Time Running Out on Stanley Cup Countdown
Penguins General Manager Jim Rutherford is doing what he can to keep his team ready during the NHL’s current hiatus. But Rutherford also knows the league may not make it back until next season. We’ll soon get to a point where the NHL shouldn’t.
The lines of communication between the general manager and head coach remain open, even as the puck stops here.
“I talk to Mike Sullivan every day,” Jim Rutherford offered up on a conference call this week. “And Mike Sullivan, he’s talking to different people every day.”
Hockey work is being done, even though there are no games to be played.
The Penguins signed Dartmouth sophomore Drew O’Conner as an undrafted free agent two days prior to the NHL’s shutdown this month in response to the COVID-19 pandemic, and they added Western Michigan senior Cam Lee in the same fashion five days into the league’s current hiatus. Rutherford also emphasized the players on the big league roster have all received individual workout programs from the training staff designed to help them do what they can to stay ready while they self-quarantine. He even speculated about injured winger Jake Guentzel’s potential availability should the NHL ever get around to playing a postseason.
“I would expect, knowing Jake Guentzel, that he’s going to be ready,” Rutherford maintained.
It was a relatively optimistic update, but it included a subtle but significant disclaimer:
“If, by chance, we play again.”
The inference, clearly, was there’s a better chance they won’t.
And it’ll get to the point, sooner rather than later, where the NHL shouldn’t.
The league has adjusted seasons previously.
It didn’t get started until Jan. 19 in 2013 and had to wait until Jan. 22 in 1995.
And in 1992 the Penguins had to wait until April 13 to play game No. 78 after having played game No. 77 on March 31.
An interruption of a couple of weeks was manageable then (particularly for a Penguins team that was on its way to winning a second consecutive Stanley Cup).
And when regular seasons were reduced to 48 games, there was still continuation and consistency once they got everything up and running.
But the question now is how much is too much in terms of an interruption that potentially compromises the season’s integrity?
Much of the fascination with Stanley is rooted in how hard a trophy the Cup is to win.
The regular season is grinding and the subsequent two-month postseason, for those who survive to a Final, is grueling.
You have to outlast the competition as much as outplay everyone else to become a champion.
Qualities and characteristics such as organizational depth and individual resilience, relentlessness and resolve have come to be perceived as time-honored and necessary prerequisites as having enough puck-stoppers and skaters and play-makers.
To borrow a line from Tom Hanks’ Jimmy Dugan in “A League of Their Own” (a baseball movie, yes, but still apropos), “The hard is what makes it great.”
Can it still be great if you take the hard away?
We still weren’t completely certain who would and would not have made the playoffs when the ice melted.
Can that be sorted out with any degree of legitimacy?
The league can eventually throw a tournament together in whatever format it comes up with if it must.

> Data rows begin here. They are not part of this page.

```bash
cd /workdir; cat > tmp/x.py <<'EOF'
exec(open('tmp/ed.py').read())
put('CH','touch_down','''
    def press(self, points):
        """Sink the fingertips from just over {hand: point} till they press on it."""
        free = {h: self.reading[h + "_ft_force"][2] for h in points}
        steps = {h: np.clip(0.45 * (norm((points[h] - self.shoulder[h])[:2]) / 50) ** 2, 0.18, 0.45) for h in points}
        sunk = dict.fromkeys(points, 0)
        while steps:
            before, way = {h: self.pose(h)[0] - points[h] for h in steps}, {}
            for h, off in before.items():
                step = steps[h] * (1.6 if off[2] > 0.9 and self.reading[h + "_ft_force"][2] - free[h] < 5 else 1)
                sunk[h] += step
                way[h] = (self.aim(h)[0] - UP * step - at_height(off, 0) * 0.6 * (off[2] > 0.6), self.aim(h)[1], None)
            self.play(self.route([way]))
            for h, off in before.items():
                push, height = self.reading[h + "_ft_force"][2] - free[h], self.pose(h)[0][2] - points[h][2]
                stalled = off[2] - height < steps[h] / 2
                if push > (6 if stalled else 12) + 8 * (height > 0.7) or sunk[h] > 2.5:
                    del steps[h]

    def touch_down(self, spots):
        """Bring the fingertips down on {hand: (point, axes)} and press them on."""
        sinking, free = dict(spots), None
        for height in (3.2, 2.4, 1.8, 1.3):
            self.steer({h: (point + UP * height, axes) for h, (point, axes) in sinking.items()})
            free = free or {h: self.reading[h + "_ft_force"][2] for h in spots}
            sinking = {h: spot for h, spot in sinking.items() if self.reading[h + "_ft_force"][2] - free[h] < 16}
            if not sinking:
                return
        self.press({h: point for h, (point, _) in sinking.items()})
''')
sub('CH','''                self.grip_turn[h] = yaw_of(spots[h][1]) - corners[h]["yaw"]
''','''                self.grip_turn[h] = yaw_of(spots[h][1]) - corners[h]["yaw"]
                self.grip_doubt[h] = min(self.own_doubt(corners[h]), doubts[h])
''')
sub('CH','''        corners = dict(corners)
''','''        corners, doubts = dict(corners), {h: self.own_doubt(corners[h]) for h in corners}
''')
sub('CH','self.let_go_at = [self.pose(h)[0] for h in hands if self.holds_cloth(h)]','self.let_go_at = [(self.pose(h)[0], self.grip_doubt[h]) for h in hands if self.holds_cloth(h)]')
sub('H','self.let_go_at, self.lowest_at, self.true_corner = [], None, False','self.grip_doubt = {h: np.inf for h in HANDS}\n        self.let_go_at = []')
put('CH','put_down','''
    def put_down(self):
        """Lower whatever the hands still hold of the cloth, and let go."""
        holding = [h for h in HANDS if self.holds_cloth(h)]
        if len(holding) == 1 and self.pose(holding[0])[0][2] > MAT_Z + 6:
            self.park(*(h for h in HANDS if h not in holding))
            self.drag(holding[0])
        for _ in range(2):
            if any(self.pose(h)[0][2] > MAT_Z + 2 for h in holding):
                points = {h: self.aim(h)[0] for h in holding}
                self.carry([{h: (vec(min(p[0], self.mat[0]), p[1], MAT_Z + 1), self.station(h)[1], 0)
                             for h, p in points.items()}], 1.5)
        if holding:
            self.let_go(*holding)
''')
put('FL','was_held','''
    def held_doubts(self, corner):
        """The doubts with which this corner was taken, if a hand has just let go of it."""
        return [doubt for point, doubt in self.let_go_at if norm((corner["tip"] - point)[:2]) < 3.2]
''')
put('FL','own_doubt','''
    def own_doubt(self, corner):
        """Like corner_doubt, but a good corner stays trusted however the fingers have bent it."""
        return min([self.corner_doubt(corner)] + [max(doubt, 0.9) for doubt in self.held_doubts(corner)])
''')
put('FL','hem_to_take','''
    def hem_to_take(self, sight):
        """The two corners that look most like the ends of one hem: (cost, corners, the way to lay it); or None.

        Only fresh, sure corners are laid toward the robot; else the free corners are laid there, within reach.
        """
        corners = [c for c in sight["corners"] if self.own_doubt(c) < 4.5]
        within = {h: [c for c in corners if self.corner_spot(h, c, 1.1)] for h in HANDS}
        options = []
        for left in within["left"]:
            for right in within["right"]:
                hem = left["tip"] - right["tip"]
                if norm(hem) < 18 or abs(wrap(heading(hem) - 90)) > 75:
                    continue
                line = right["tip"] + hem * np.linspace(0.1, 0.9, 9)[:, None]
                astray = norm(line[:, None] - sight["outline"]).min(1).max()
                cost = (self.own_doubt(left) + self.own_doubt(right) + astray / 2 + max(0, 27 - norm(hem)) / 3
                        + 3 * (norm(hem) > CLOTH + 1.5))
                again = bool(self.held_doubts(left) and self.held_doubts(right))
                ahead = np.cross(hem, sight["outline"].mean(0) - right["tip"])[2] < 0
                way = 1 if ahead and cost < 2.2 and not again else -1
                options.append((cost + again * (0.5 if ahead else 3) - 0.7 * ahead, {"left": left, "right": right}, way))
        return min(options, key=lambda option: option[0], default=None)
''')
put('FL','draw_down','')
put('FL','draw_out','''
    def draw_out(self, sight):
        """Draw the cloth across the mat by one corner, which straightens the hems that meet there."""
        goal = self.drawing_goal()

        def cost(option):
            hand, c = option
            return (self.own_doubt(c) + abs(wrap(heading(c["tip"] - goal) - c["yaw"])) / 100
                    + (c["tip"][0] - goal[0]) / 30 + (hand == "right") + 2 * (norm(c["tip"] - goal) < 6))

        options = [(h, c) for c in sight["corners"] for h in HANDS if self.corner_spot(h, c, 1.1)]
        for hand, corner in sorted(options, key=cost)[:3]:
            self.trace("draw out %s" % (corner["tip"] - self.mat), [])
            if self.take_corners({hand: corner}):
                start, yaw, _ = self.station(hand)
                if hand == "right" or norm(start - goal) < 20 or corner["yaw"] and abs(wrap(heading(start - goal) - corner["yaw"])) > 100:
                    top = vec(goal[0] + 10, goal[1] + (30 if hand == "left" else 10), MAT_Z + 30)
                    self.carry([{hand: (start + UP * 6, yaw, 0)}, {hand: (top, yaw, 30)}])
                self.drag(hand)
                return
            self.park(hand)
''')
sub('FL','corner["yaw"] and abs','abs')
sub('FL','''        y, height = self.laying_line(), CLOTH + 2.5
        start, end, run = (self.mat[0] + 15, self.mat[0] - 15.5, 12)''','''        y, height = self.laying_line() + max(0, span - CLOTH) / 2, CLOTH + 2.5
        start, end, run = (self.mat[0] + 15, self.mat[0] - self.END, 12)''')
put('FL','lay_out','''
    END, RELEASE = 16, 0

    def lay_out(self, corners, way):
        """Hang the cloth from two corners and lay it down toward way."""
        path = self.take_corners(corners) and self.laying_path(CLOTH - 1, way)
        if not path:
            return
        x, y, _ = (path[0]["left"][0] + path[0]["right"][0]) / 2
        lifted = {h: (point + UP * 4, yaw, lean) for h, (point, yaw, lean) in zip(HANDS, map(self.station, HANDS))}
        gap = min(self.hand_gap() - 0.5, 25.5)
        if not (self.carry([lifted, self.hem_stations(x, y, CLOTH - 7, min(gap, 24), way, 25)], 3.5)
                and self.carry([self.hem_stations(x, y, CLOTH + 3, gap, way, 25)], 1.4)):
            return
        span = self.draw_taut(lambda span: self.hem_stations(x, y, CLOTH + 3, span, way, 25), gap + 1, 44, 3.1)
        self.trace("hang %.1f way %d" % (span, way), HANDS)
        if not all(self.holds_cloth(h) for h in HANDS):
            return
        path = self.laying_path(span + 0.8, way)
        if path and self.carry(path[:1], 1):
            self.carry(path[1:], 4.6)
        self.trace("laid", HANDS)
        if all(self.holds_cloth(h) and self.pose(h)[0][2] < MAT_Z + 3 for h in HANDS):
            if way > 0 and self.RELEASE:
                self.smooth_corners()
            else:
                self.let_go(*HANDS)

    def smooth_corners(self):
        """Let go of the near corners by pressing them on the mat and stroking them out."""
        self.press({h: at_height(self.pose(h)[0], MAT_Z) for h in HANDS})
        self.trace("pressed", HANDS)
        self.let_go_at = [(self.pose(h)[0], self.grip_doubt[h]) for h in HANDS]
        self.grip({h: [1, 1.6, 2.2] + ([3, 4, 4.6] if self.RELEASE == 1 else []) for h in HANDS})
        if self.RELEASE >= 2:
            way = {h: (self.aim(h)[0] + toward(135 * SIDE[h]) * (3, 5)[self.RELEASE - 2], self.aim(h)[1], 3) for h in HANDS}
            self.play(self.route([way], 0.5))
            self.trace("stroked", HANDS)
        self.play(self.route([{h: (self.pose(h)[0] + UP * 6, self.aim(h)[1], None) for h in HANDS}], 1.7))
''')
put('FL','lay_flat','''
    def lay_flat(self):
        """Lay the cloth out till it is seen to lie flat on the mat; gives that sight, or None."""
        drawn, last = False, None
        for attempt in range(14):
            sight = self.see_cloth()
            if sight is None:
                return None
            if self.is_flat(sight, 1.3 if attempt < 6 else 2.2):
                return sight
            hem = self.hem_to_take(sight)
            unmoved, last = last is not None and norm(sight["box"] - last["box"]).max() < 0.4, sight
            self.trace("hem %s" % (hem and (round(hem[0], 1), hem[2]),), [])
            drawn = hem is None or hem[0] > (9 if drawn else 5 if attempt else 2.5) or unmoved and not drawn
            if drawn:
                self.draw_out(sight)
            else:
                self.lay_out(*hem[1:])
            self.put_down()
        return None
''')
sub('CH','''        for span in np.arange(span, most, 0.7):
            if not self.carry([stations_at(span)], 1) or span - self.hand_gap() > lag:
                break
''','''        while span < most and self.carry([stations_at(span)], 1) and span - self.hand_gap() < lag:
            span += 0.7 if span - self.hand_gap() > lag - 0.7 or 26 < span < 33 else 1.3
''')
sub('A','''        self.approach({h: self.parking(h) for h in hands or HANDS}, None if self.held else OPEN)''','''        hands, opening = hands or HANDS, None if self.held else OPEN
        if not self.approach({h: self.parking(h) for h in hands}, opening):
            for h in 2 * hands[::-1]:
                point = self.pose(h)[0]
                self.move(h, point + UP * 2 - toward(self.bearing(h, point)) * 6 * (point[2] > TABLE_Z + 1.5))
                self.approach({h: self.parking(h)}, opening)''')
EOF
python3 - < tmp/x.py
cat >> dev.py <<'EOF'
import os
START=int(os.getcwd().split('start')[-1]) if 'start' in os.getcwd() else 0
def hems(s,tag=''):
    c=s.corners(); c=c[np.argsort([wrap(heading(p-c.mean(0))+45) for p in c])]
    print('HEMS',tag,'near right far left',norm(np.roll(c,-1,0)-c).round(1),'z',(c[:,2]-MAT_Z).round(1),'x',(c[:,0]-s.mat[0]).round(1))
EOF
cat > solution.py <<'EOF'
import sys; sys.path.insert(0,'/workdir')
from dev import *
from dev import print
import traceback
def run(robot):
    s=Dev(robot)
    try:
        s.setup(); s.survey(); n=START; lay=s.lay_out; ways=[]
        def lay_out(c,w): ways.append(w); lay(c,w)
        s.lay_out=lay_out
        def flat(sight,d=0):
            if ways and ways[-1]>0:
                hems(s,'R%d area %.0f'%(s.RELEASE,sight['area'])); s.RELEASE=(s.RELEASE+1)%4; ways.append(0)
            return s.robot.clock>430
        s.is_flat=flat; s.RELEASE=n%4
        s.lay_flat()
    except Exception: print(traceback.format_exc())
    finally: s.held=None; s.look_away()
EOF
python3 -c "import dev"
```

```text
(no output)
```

And don’t get me wrong, I’d still watch.
But it just wouldn’t be the same, and shouldn’t be perceived as such.
The very suggestion would be offensive to anyone who’s previously won a Cup.
Another hint the NHL is already well on the way to reaching the same conclusion was Deputy Commissioner Bill Daly’s recent public insistence that any contingency plan to finish this season cannot under any circumstances interfere with the league’s ability to play 82 regular-season games next season.
If you aren’t already resigned to waiting until next year, you ought to be soon enough.